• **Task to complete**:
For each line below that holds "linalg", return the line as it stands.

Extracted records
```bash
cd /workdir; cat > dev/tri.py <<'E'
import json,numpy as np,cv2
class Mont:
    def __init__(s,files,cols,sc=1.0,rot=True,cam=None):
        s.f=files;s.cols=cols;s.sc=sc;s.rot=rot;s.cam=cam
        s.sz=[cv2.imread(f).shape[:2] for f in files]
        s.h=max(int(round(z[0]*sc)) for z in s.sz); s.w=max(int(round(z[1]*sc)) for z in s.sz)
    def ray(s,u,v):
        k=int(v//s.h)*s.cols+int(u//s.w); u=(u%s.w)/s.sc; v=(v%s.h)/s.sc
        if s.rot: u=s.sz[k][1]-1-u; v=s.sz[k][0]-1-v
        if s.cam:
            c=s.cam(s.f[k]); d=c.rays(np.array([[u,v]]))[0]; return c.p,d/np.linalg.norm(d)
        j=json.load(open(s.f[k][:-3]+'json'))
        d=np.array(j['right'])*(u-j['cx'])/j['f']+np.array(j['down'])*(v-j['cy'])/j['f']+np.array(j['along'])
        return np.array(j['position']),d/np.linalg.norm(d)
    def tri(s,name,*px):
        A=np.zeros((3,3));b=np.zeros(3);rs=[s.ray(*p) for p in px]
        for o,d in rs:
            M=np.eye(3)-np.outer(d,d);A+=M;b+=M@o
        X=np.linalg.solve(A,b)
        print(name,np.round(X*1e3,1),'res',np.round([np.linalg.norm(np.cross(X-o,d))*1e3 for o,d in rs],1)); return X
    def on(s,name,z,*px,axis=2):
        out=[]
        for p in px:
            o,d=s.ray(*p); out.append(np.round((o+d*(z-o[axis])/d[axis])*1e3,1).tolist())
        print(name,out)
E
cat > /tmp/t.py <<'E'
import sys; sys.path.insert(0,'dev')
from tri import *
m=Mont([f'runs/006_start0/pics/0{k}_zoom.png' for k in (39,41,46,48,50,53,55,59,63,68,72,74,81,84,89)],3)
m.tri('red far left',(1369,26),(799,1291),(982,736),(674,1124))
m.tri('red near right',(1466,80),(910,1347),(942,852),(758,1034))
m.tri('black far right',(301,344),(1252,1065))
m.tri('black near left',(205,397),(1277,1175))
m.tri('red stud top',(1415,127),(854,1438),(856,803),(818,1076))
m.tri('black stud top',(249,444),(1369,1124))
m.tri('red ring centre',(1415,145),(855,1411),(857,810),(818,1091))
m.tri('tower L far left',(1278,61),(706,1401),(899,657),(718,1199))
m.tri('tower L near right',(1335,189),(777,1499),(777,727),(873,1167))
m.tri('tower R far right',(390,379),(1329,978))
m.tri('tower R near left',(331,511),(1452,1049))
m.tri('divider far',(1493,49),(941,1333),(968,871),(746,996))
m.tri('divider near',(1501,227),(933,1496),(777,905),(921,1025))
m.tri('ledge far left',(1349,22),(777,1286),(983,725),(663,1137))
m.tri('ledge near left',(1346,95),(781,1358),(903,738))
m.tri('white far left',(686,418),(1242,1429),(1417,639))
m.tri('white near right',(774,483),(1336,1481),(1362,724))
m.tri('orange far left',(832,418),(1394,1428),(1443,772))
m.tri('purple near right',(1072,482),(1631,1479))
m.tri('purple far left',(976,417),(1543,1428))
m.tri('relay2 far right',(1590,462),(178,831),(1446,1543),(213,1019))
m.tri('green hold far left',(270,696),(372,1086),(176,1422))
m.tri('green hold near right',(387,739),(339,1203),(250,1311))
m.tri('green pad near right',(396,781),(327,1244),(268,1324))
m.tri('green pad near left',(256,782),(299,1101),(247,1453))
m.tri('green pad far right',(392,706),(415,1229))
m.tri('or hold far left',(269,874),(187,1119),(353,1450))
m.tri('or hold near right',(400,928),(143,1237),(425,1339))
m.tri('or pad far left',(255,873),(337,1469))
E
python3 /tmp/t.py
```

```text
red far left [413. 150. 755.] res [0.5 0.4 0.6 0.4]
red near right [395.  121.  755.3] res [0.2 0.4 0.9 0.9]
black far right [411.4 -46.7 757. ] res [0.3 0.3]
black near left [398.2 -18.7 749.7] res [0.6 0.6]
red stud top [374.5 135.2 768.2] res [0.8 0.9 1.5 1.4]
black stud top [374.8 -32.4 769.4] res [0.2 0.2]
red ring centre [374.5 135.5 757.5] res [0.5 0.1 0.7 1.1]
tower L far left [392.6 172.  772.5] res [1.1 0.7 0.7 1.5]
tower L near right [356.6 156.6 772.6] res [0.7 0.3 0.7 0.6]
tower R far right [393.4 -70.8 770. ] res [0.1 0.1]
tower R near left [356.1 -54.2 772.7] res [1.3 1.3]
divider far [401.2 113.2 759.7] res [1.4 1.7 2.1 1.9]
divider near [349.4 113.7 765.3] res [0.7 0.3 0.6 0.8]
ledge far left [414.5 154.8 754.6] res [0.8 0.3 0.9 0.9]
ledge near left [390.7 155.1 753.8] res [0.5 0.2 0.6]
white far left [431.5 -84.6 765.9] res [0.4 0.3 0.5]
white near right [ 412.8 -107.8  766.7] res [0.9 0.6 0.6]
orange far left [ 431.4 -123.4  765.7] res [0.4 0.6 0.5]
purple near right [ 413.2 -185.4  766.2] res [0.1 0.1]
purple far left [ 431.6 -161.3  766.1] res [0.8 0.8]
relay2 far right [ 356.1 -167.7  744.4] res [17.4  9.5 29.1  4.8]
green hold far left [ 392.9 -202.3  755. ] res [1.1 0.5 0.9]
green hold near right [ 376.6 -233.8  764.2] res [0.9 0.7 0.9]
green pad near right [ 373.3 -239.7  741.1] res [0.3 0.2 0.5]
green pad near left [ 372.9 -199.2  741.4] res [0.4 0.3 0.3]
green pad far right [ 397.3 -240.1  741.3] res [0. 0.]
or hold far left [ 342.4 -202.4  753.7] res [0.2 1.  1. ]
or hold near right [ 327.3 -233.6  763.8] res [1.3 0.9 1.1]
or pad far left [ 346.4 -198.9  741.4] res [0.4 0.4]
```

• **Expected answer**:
            c=s.cam(s.f[k]); d=c.rays(np.array([[u,v]]))[0]; return c.p,d/np.linalg.norm(d)
        return np.array(j['position']),d/np.linalg.norm(d)
        X=np.linalg.solve(A,b)
        print(name,np.round(X*1e3,1),'res',np.round([np.linalg.norm(np.cross(X-o,d))*1e3 for o,d in rs],1)); return X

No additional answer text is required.